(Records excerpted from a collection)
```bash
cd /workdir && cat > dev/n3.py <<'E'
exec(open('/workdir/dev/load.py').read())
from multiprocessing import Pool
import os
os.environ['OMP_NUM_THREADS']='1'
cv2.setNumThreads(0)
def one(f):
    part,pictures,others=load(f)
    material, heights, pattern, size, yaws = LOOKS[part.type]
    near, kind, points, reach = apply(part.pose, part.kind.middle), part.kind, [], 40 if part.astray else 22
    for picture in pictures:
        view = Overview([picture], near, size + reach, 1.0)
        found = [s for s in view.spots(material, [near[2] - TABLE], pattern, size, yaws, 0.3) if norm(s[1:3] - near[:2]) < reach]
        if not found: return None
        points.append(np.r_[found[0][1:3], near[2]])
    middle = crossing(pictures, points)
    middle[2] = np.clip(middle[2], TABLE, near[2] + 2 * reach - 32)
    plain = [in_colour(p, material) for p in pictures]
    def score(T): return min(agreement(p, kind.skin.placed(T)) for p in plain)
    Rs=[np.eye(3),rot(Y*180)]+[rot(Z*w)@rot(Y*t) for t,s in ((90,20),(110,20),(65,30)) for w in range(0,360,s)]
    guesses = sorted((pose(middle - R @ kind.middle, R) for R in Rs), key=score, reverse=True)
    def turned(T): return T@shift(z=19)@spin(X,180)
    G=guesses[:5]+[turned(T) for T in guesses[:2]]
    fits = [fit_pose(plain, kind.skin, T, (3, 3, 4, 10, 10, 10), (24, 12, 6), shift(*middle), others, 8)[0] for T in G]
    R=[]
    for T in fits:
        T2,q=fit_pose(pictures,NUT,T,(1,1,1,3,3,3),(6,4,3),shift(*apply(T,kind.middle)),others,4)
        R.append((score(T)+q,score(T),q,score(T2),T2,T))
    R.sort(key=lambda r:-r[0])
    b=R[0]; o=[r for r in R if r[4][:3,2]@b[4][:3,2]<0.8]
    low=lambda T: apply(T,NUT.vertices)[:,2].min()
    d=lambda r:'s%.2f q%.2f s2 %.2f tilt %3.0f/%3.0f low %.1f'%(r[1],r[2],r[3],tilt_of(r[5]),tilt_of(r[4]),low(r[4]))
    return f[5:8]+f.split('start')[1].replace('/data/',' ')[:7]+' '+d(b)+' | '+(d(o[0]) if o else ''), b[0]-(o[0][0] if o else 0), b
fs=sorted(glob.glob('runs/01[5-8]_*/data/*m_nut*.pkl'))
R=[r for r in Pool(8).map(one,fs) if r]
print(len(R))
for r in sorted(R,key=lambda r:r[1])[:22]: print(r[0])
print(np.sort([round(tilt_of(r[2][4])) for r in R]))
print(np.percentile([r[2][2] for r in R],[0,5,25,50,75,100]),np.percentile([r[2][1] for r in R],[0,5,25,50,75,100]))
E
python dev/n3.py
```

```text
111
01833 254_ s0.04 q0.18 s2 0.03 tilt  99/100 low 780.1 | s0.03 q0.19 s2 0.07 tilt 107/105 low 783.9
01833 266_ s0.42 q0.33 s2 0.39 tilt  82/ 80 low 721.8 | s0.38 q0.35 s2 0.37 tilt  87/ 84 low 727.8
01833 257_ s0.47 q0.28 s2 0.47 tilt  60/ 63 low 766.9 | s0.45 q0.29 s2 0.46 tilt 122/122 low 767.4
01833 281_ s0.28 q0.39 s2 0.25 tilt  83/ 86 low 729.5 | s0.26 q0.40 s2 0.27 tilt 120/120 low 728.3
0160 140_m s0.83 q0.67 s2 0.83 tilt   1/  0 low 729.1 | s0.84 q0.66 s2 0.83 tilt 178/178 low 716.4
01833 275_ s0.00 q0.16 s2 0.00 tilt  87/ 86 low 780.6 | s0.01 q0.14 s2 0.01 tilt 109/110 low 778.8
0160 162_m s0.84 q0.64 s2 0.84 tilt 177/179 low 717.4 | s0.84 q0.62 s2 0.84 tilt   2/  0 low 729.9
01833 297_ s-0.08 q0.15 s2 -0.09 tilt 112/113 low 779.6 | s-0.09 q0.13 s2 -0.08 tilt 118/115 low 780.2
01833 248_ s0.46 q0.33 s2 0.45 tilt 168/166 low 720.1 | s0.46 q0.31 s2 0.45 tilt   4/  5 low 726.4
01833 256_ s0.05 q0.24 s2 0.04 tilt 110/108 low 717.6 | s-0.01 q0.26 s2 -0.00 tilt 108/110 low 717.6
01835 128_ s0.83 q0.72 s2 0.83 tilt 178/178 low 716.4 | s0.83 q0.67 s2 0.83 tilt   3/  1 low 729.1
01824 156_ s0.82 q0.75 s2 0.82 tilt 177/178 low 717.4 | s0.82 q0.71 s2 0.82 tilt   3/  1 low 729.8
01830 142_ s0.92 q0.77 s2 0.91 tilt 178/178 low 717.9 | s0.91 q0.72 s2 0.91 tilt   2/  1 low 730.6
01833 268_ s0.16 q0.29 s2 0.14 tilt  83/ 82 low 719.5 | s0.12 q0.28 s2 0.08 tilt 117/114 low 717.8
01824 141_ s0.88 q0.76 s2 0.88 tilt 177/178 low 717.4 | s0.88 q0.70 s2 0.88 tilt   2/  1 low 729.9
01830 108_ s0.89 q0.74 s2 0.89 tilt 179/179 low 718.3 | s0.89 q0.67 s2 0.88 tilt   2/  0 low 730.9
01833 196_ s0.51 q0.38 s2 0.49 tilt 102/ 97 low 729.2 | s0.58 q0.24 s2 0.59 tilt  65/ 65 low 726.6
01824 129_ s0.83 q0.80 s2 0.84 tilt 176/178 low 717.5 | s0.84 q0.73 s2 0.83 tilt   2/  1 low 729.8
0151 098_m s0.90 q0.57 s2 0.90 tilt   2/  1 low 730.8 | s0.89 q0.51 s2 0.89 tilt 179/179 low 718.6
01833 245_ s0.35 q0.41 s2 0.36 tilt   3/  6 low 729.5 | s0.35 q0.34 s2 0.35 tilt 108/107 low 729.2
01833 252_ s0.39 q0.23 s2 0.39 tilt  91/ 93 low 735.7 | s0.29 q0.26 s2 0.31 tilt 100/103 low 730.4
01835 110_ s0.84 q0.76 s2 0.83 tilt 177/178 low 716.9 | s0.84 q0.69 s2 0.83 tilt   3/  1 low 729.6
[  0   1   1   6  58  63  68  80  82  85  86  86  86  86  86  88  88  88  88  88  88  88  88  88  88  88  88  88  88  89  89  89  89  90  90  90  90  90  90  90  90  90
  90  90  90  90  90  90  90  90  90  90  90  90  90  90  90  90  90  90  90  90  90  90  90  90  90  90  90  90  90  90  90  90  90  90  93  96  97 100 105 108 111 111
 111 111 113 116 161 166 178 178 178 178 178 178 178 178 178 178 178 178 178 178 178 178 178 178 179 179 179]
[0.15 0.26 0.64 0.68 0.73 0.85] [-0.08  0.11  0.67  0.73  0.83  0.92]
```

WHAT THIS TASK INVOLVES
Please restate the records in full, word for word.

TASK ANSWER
```bash
cd /workdir && cat > dev/n3.py <<'E'
exec(open('/workdir/dev/load.py').read())
from multiprocessing import Pool
import os
os.environ['OMP_NUM_THREADS']='1'
cv2.setNumThreads(0)
def one(f):
    part,pictures,others=load(f)
    material, heights, pattern, size, yaws = LOOKS[part.type]
    near, kind, points, reach = apply(part.pose, part.kind.middle), part.kind, [], 40 if part.astray else 22
    for picture in pictures:
        view = Overview([picture], near, size + reach, 1.0)
        found = [s for s in view.spots(material, [near[2] - TABLE], pattern, size, yaws, 0.3) if norm(s[1:3] - near[:2]) < reach]
        if not found: return None
        points.append(np.r_[found[0][1:3], near[2]])
    middle = crossing(pictures, points)
    middle[2] = np.clip(middle[2], TABLE, near[2] + 2 * reach - 32)
    plain = [in_colour(p, material) for p in pictures]
    def score(T): return min(agreement(p, kind.skin.placed(T)) for p in plain)
    Rs=[np.eye(3),rot(Y*180)]+[rot(Z*w)@rot(Y*t) for t,s in ((90,20),(110,20),(65,30)) for w in range(0,360,s)]
    guesses = sorted((pose(middle - R @ kind.middle, R) for R in Rs), key=score, reverse=True)
    def turned(T): return T@shift(z=19)@spin(X,180)
    G=guesses[:5]+[turned(T) for T in guesses[:2]]
    fits = [fit_pose(plain, kind.skin, T, (3, 3, 4, 10, 10, 10), (24, 12, 6), shift(*middle), others, 8)[0] for T in G]
    R=[]
    for T in fits:
        T2,q=fit_pose(pictures,NUT,T,(1,1,1,3,3,3),(6,4,3),shift(*apply(T,kind.middle)),others,4)
        R.append((score(T)+q,score(T),q,score(T2),T2,T))
    R.sort(key=lambda r:-r[0])
    b=R[0]; o=[r for r in R if r[4][:3,2]@b[4][:3,2]<0.8]
    low=lambda T: apply(T,NUT.vertices)[:,2].min()
    d=lambda r:'s%.2f q%.2f s2 %.2f tilt %3.0f/%3.0f low %.1f'%(r[1],r[2],r[3],tilt_of(r[5]),tilt_of(r[4]),low(r[4]))
    return f[5:8]+f.split('start')[1].replace('/data/',' ')[:7]+' '+d(b)+' | '+(d(o[0]) if o else ''), b[0]-(o[0][0] if o else 0), b
fs=sorted(glob.glob('runs/01[5-8]_*/data/*m_nut*.pkl'))
R=[r for r in Pool(8).map(one,fs) if r]
print(len(R))
for r in sorted(R,key=lambda r:r[1])[:22]: print(r[0])
print(np.sort([round(tilt_of(r[2][4])) for r in R]))
print(np.percentile([r[2][2] for r in R],[0,5,25,50,75,100]),np.percentile([r[2][1] for r in R],[0,5,25,50,75,100]))
E
python dev/n3.py
```

```text
111
01833 254_ s0.04 q0.18 s2 0.03 tilt  99/100 low 780.1 | s0.03 q0.19 s2 0.07 tilt 107/105 low 783.9
01833 266_ s0.42 q0.33 s2 0.39 tilt  82/ 80 low 721.8 | s0.38 q0.35 s2 0.37 tilt  87/ 84 low 727.8
01833 257_ s0.47 q0.28 s2 0.47 tilt  60/ 63 low 766.9 | s0.45 q0.29 s2 0.46 tilt 122/122 low 767.4
01833 281_ s0.28 q0.39 s2 0.25 tilt  83/ 86 low 729.5 | s0.26 q0.40 s2 0.27 tilt 120/120 low 728.3
0160 140_m s0.83 q0.67 s2 0.83 tilt   1/  0 low 729.1 | s0.84 q0.66 s2 0.83 tilt 178/178 low 716.4
01833 275_ s0.00 q0.16 s2 0.00 tilt  87/ 86 low 780.6 | s0.01 q0.14 s2 0.01 tilt 109/110 low 778.8
0160 162_m s0.84 q0.64 s2 0.84 tilt 177/179 low 717.4 | s0.84 q0.62 s2 0.84 tilt   2/  0 low 729.9
01833 297_ s-0.08 q0.15 s2 -0.09 tilt 112/113 low 779.6 | s-0.09 q0.13 s2 -0.08 tilt 118/115 low 780.2
01833 248_ s0.46 q0.33 s2 0.45 tilt 168/166 low 720.1 | s0.46 q0.31 s2 0.45 tilt   4/  5 low 726.4
01833 256_ s0.05 q0.24 s2 0.04 tilt 110/108 low 717.6 | s-0.01 q0.26 s2 -0.00 tilt 108/110 low 717.6
01835 128_ s0.83 q0.72 s2 0.83 tilt 178/178 low 716.4 | s0.83 q0.67 s2 0.83 tilt   3/  1 low 729.1
01824 156_ s0.82 q0.75 s2 0.82 tilt 177/178 low 717.4 | s0.82 q0.71 s2 0.82 tilt   3/  1 low 729.8
01830 142_ s0.92 q0.77 s2 0.91 tilt 178/178 low 717.9 | s0.91 q0.72 s2 0.91 tilt   2/  1 low 730.6
01833 268_ s0.16 q0.29 s2 0.14 tilt  83/ 82 low 719.5 | s0.12 q0.28 s2 0.08 tilt 117/114 low 717.8
01824 141_ s0.88 q0.76 s2 0.88 tilt 177/178 low 717.4 | s0.88 q0.70 s2 0.88 tilt   2/  1 low 729.9
01830 108_ s0.89 q0.74 s2 0.89 tilt 179/179 low 718.3 | s0.89 q0.67 s2 0.88 tilt   2/  0 low 730.9
01833 196_ s0.51 q0.38 s2 0.49 tilt 102/ 97 low 729.2 | s0.58 q0.24 s2 0.59 tilt  65/ 65 low 726.6
01824 129_ s0.83 q0.80 s2 0.84 tilt 176/178 low 717.5 | s0.84 q0.73 s2 0.83 tilt   2/  1 low 729.8
0151 098_m s0.90 q0.57 s2 0.90 tilt   2/  1 low 730.8 | s0.89 q0.51 s2 0.89 tilt 179/179 low 718.6
01833 245_ s0.35 q0.41 s2 0.36 tilt   3/  6 low 729.5 | s0.35 q0.34 s2 0.35 tilt 108/107 low 729.2
01833 252_ s0.39 q0.23 s2 0.39 tilt  91/ 93 low 735.7 | s0.29 q0.26 s2 0.31 tilt 100/103 low 730.4
01835 110_ s0.84 q0.76 s2 0.83 tilt 177/178 low 716.9 | s0.84 q0.69 s2 0.83 tilt   3/  1 low 729.6
[  0   1   1   6  58  63  68  80  82  85  86  86  86  86  86  88  88  88  88  88  88  88  88  88  88  88  88  88  88  89  89  89  89  90  90  90  90  90  90  90  90  90
  90  90  90  90  90  90  90  90  90  90  90  90  90  90  90  90  90  90  90  90  90  90  90  90  90  90  90  90  90  90  90  90  90  90  93  96  97 100 105 108 111 111
 111 111 113 116 161 166 178 178 178 178 178 178 178 178 178 178 178 178 178 178 178 178 178 178 179 179 179]
[0.15 0.26 0.64 0.68 0.73 0.85] [-0.08  0.11  0.67  0.73  0.83  0.92]
```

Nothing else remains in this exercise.